The Inlined Thyristor Valve Compensation (ITVC) method is a real-time method to compensate for the sampling effect of thyristor by the fixed step time frame.
Simply put, each time a thyristor firing pulse is generated, it must wait for the next time step to be taken into account inside the simulation. If the pulse arrives just before the fixed step frame, the error is minimal, but when it occurs just after, the error is bigger because the wait lasts almost a full time-step. Because the firing pulses are not synchronized on the simulation time step, it usually results in a low-frequency jitter on important system variable, often confused with controller instability.
The ITVC method is designed to compensate for this effect, in off-line and HIL simulation. It is so efficient that it is always active in ARTEMiS (State-Space and SSN).

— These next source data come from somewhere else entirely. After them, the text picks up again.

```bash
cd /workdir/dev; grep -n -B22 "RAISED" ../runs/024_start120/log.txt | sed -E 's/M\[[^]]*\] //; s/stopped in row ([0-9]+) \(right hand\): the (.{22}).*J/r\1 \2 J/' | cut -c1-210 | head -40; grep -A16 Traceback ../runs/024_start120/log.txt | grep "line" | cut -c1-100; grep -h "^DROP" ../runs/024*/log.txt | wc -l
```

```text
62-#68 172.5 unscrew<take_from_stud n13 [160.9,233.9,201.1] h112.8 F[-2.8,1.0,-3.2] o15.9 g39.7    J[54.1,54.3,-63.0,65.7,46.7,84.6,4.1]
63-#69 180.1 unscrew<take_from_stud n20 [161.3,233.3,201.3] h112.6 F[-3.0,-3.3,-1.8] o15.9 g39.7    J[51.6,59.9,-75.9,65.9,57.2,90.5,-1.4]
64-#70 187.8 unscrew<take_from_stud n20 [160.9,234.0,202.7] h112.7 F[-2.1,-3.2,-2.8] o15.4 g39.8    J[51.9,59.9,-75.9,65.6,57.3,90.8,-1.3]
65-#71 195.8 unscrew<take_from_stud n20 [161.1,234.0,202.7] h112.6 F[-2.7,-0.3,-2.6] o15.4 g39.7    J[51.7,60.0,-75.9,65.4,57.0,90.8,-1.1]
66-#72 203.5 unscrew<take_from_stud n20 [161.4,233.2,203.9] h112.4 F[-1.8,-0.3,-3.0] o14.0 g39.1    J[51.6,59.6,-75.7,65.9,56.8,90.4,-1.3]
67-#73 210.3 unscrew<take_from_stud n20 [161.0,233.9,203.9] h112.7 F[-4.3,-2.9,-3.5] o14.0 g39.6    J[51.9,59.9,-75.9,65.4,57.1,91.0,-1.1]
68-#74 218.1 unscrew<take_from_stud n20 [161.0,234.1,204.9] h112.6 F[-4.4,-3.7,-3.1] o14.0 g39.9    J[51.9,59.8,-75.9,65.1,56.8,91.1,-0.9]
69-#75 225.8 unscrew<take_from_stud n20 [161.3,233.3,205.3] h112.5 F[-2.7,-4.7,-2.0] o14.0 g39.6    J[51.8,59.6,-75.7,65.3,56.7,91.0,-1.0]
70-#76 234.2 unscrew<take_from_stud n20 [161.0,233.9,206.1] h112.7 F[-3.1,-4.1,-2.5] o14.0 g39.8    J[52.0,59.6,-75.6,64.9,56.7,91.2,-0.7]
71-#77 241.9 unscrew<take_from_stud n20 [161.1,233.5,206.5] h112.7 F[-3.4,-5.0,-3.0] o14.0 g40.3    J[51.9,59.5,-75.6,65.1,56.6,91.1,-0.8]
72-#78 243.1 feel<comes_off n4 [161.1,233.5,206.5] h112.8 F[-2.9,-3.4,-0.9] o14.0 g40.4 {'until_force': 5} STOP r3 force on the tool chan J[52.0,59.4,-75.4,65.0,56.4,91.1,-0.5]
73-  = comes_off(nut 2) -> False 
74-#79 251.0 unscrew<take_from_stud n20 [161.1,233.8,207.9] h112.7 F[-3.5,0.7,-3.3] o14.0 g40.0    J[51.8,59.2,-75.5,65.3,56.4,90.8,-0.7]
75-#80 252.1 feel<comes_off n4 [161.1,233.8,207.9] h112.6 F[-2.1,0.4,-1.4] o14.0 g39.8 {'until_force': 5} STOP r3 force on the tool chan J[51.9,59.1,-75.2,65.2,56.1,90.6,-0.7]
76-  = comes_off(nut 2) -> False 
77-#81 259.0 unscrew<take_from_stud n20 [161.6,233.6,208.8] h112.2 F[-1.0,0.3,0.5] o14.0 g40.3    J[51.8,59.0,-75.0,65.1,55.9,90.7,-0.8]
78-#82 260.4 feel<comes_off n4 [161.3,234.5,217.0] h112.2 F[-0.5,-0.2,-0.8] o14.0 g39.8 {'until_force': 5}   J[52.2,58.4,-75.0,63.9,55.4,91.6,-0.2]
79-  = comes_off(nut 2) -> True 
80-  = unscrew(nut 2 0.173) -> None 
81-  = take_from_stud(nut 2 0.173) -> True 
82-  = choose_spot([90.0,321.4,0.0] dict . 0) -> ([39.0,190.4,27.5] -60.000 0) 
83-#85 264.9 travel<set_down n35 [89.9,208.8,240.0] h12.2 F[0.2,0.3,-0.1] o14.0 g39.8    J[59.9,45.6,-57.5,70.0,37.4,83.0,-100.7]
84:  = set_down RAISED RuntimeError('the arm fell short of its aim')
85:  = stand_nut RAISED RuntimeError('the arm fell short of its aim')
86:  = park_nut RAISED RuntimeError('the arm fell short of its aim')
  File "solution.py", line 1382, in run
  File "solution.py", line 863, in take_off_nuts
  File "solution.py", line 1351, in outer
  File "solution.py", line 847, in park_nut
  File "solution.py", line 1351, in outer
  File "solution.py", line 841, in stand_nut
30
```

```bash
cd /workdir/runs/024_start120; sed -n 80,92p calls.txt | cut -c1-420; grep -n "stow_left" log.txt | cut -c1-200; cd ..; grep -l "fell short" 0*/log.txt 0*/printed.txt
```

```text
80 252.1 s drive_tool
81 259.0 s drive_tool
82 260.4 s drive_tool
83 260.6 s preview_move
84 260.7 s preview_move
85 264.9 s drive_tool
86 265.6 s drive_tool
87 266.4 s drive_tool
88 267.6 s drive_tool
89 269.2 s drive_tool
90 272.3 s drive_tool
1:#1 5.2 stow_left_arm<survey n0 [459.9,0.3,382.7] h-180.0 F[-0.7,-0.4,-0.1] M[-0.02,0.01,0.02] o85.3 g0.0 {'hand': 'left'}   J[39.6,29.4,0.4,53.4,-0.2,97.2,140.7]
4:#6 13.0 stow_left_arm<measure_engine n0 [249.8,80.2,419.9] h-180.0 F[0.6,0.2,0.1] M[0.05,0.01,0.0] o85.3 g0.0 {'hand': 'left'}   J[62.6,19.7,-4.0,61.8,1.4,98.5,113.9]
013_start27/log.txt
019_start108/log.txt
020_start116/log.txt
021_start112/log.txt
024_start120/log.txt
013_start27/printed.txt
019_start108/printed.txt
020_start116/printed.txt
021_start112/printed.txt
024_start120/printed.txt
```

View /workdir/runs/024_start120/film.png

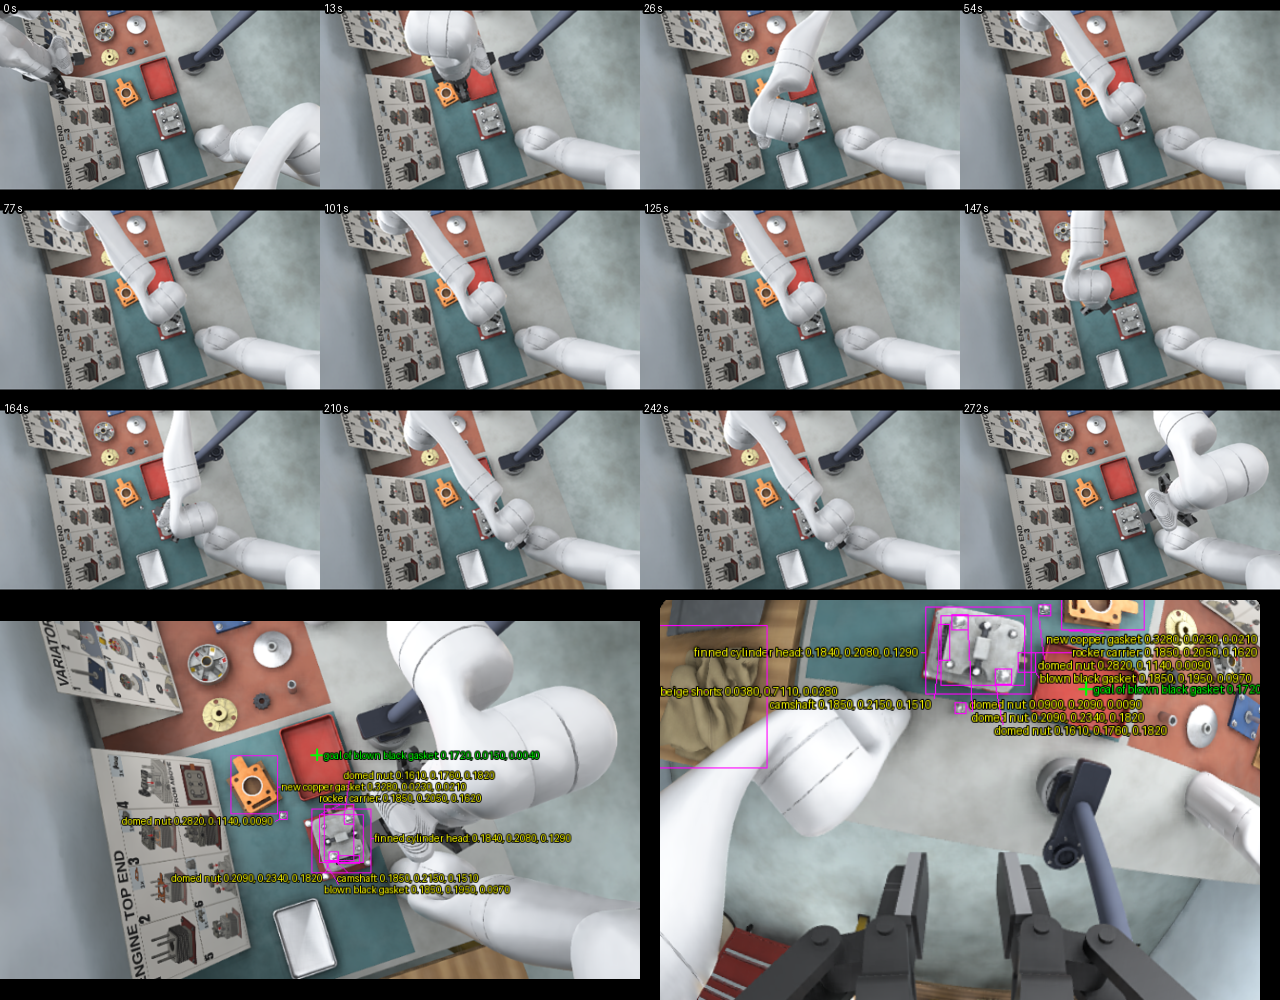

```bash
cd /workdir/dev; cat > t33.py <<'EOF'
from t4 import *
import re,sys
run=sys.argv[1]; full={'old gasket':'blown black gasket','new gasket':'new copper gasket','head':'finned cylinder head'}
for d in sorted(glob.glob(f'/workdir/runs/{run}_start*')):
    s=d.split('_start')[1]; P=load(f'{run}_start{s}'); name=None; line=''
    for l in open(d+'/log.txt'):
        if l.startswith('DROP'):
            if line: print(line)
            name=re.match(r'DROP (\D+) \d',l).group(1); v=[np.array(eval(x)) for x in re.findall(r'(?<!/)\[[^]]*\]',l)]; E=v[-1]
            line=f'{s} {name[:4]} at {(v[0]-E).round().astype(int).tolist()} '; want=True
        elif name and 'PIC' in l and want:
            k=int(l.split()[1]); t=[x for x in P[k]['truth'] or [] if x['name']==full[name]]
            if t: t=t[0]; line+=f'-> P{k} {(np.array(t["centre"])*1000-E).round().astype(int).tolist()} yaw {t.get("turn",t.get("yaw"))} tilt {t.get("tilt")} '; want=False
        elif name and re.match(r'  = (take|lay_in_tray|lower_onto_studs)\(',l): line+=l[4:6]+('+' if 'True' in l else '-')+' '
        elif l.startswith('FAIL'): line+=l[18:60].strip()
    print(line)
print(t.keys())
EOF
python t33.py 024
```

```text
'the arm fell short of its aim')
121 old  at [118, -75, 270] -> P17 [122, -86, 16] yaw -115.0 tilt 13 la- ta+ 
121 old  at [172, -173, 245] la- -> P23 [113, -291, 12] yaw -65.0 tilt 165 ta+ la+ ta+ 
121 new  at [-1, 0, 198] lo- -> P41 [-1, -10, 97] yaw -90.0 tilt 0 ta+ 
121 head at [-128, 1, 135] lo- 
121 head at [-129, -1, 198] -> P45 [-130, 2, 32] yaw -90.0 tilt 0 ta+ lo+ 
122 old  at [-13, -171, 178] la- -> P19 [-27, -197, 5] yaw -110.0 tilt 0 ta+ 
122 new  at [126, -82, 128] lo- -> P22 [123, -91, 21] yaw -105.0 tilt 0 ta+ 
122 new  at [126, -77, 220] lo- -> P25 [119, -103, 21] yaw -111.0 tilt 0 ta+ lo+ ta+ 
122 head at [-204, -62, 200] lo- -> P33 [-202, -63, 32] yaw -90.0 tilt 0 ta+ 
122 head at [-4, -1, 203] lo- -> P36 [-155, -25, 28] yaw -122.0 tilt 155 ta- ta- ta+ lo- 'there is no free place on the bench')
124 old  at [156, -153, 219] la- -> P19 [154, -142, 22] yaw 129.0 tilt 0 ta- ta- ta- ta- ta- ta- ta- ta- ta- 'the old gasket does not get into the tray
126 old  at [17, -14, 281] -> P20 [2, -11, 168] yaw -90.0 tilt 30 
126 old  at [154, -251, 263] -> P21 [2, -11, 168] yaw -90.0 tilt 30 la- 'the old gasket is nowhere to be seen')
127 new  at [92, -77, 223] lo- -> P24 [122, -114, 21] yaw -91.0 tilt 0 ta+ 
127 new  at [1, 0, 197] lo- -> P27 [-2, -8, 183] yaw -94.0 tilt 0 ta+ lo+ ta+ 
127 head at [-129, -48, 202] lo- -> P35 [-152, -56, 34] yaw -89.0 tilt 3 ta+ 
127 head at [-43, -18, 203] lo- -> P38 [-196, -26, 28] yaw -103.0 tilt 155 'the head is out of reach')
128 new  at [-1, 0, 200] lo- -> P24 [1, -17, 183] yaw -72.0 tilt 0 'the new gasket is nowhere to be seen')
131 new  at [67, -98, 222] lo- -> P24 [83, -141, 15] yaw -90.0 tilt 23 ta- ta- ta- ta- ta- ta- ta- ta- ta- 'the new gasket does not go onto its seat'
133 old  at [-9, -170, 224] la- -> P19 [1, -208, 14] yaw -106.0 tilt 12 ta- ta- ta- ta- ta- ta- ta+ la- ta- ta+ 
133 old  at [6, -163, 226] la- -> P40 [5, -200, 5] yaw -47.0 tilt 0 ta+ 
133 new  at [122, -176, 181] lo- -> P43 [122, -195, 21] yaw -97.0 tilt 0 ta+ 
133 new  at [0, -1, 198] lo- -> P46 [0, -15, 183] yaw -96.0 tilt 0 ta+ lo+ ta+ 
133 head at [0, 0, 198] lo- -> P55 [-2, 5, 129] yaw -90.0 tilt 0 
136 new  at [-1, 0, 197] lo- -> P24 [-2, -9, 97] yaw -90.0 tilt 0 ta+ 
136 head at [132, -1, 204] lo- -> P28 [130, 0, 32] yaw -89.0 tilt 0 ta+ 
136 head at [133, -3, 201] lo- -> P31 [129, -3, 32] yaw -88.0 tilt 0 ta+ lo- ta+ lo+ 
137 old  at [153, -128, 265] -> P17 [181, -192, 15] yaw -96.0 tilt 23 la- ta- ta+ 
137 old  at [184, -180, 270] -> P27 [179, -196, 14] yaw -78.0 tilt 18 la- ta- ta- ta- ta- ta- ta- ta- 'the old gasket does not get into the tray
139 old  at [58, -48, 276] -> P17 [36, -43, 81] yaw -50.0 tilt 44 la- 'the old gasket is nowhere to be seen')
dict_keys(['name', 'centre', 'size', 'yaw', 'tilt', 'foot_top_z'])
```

Note: For the ITVC method to work properly, all thyristors must have a non-null Voltage Offset in the parameters, otherwise a warning appears.
We now explain the ITVC method on the HVDC example with 6 groups, 11 nodes SSN separation.
In the model, a Firing Pulse Unit was designed with RT-EVENTS.
The RT-EVENTS blockset keeps the in-step events of this type of firing pulse unit with multiple comparators in memory.
Since version 6 of ARTEMiS, the way RT-EVENTS connects to ARTEMiS solvers has been simplified. The ARTEMiS solver now requires only a double value between zero and 1 to activate and compensate thyristors switches. If the value equals only exactly 1 and 0 (as in regular SPS), the simulation is not compensated. But if the value is between 0 and 1, the value is taken as the time ratio of the gate event within the time step. Ex: a value of 0.6 would mean that the event occurred at 60% after the beginning of the time step.
Now, in common models, an RTE converter block does this job as in the following figure.
If the RT-EVENTS compensation item of the block is set to Enabled, the HVDC simulation will also be compensated.
The following figure shows the DC current of the HVDC during energization.
If we now look closer at the IDC current and rectifier firing angle, the effect of the compensation is obvious.
In the above figure, we observe a characteristic low-frequency jitter on both DC-link current and firing angle, quantities linked by the HVDC control. When the ITVC is OFF, there is an approximate 10 Hz jitter on both values not present with ITVC in function. This jitter is typical of fixed-step solvers and would be present in all fixed-step based simulation algorithms (EMTP, PLECS, SPS, PSIM, etc...).